つづいて、「我が一九二二年」も。自分が忘れて居る、或は知らない日本、支那――東洋の芸術的雰囲気の美を感じらせられる。野上彌生氏からは忍耐や根気づよさをおそわり、佐藤春夫からは本当の芸術家の心はどうあるかと云うことを知らされ、自分の父に似すぎた性格の重しとなる。鷹野つぎ氏新聞で彌生氏の芸術は、classical すぎ、何の交感も自分に与えず。と批評して居る。一面の真理はある。自分が彼女との交誼の間に自ら警して居ることもその点だ。ヤエ子さんは段々、古典的形式美――精神がきっぱり簡明な手法に納められたもの――を愛す傾向になって居る。
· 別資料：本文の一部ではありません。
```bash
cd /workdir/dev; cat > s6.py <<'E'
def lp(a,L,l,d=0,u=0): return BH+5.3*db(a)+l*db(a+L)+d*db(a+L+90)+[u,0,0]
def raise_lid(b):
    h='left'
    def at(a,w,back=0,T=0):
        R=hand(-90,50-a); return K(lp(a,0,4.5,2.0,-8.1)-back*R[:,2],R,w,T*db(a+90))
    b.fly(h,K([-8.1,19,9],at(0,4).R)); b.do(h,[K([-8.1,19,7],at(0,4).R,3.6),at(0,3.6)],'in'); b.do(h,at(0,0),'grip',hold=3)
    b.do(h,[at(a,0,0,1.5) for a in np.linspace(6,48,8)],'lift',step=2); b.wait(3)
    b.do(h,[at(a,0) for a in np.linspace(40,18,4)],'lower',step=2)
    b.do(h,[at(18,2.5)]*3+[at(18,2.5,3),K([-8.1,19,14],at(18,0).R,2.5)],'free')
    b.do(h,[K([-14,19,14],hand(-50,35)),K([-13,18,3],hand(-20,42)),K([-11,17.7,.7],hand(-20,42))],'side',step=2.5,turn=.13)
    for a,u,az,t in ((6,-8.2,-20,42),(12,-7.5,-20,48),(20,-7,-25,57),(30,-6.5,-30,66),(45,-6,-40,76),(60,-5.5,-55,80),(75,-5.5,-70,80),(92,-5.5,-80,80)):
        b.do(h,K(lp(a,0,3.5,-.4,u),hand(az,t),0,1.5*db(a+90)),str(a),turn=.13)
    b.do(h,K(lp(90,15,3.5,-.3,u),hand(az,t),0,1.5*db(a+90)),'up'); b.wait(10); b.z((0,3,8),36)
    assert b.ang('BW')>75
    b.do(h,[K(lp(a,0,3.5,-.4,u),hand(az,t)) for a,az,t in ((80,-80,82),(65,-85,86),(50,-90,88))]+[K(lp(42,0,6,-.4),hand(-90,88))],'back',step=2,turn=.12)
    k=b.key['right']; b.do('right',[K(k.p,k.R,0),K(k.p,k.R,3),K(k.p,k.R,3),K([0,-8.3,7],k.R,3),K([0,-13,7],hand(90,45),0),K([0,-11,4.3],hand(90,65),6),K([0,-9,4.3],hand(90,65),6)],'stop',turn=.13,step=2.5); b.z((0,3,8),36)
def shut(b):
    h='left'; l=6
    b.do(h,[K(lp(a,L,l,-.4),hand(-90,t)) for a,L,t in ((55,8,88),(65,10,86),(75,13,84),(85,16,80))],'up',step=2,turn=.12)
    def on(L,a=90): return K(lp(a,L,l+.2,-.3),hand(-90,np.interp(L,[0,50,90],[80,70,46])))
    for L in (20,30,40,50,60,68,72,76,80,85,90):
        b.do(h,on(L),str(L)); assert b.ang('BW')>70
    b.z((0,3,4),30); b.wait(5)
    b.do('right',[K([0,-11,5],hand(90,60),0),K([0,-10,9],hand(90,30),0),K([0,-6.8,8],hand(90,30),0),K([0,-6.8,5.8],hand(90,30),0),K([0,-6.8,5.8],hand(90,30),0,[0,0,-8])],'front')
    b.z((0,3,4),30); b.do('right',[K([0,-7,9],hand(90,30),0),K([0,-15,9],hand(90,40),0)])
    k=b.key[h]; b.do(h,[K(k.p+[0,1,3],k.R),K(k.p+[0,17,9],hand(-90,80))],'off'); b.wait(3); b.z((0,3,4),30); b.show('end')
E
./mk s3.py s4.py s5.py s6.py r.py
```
光太郎氏訳『ヴェルハーラン詩集』大正十年の訳で、やや生硬のうらみあり、然し美しい。さいと裏で羽根をつき乍ら、日本のうららかな正月は薄水色。そこに、葉のない梅やけやきの美しい枝が、金糸でぬいとったような風景。(西日に照って)と感じる。又卓子の上にあるアスパラガスを横から見ると、優しい繊細な緑のつみ重りの間に、小規範の南方的圧力があり面白いと思った。

(この日記は、紙がよくて書きよいが、小さくて困る。又大きすぎたら、こんなにこまごまと書く丹念さを失うかもしれないが。)

『文芸春秋』、なかなか面白し。茶目ども! 佐佐木茂索のおしゃべり(短、小)は器用なものだ。少し wit がはばをきかせすぎるけれども。

(彌生さんのことを考える。私は彼女に対して、種々の批評をもって居るが、彼女が寛大に私を後進と扱ってくれるところ、彼女が私よりずっとよいところを持つと、思い、恥しいことがある。)

後進は、自己の道を見出す為に反抗的なのか。